Mengenai fokus pendidikan multikultural, H.A.R
Tilaar mengungkapkan bahwa dalam program pendidikan multikultural, fokusnya
tidak lagi diarahkan semata-mata kepada kelompok rasial, agama dan kultural
domain atau mainstream. Fokus seperti ini akan menjadi tekanan pada pendidikan
interkultural yang menekankan peningkatan pemahaman dan toleransi individu-individu yang berasal dari kelompok
minoritas terhadap budaya mainstream yang dominan, yang pada akhirnya
menyebabkan orang-orang dari kelompok minoritas terintegrasi ke dalam
masyarakat mainstream. Pendidikan multikultural sebenarnya merupakan sikap
peduli dan mau mengerti (difference), atau politics of recognition
politik pengakuan terhadap orang-orang dari kelompok minoritas.[6]
Dalam konteks itu, pendidikan multikultural
melihat masyarakat secara lebih luas. Berdasarkan pandangan dasar bahwa sikap indiference dan Non-recognition tidak hanya berakar
dari ketimpangan struktur rasial, tetapi paradigma pendidikan multikultural
mencakup subjek-subjek mengenai ketidakadilan, kemiskinan, penindasan dan
keterbelakangan kelompok-kelompok minoritas dalam berbagai bidang: sosial,
budaya, ekonomi, pendidikan dan lain sebagainya. Paradigma seperti ini akan
mendorong tumbuhnya kajian-kajian tentang ethnic studies untuk kemudian
menemukan tempatnya dalam kurikulum pendidikan sejak dari tingkat dasar sampai
perguruan tinggi. Tujuan inti dari pembahasan tentang subjek ini adalah untuk
mencapai pemberdayaan (empowerment) bagi kelompok-kelompok minoritas dan
disadventaged.[7]
[1]
H.A.R Tilaar,2003.Kekusaan Dan Pendidikan Suatu Tinjauan Dan Persepektif
Studi Kultural.IndonesiaTera.167
[2]
Imron,Mashadi, Pendidikan Agama Islam
Dalam Persepektif Multikulturalisme.
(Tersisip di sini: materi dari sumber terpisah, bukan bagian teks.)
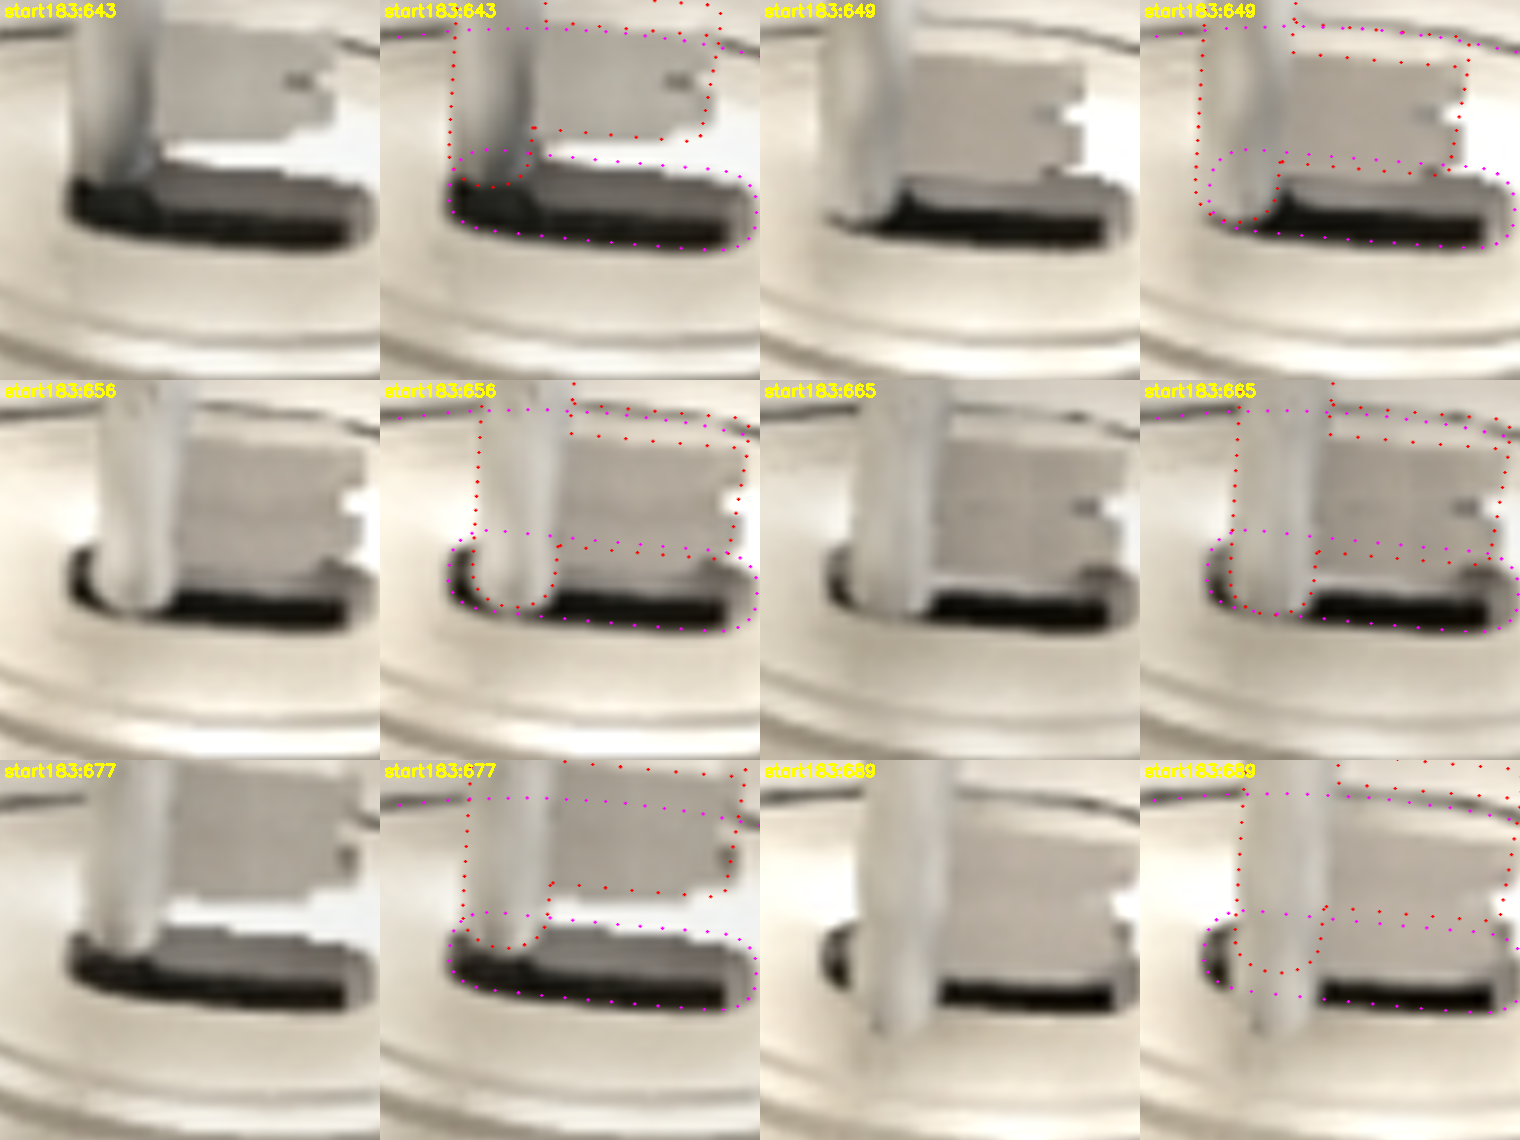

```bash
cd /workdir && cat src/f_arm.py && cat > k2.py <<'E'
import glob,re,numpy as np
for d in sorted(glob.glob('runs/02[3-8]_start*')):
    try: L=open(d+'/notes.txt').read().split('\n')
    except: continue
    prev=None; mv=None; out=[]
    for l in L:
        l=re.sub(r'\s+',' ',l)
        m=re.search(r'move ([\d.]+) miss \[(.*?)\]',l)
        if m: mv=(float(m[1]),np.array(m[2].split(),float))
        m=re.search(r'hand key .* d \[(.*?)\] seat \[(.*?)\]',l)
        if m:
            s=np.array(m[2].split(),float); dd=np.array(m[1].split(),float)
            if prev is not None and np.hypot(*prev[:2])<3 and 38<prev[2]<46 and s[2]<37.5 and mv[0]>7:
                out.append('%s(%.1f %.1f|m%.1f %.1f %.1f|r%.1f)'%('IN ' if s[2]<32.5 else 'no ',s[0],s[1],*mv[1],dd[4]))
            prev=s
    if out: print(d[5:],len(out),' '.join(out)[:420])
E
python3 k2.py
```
Balai Litbang Agama. Jakarta.
Hal: 48
[3]
H.A Dardi Hasyim, Yudi Hartono. Pendidikan Multikultural di Sekolah. UPT
penerbitan dan percetakan UNS. Surakarta. Hal: 28
[4] Musa Asy’arie, (2004). Pendidikan Multikultural dan Konflik
Bangsa, http://www.kompas.com/kompas-cetak/0409/03/opini/1246546
[5]
Tiga akal tersebut adalah dimensi ontology, epistimologi dan aksiologi.
Ontologi : cabang metafisika yang membicrakan watak realitas tertinggi atau
wujud (being) epistimologi:cabag dari filsafat yang meyakini sumber-sumber
serta pengetahuan-pengetahuan. Aksiologi: penyelidikan terhadap
nilai-nilai/martabat dan tindakan manusia (cabag dari filsafat) . (Kamus
Ilmiyah Popular : Pius A Partanto, M Dahlan Al Barry).
[6]
Muhaiemin
El-Ma’hady (2004), Multikulturalisme dan Pendidikan Multikultural. http://artikel.VS/muhaemin6-04.htm
[7] Ibid.
Disadvantaged/disadvantaseus
adalah suatu kondisi yang sangat tidak menguntungkan, yang membawa kedalam
suatu kerugian,(Kamus Ilmiyah Popular : Pius A Partanto, M Dahlan Al Barry).
misalnya dalam kelomok tertentu yang memiliki ciri yang berbeda (kulit hitam
dan kulit putih di Amerika) diberlakukan secara diskriminatif.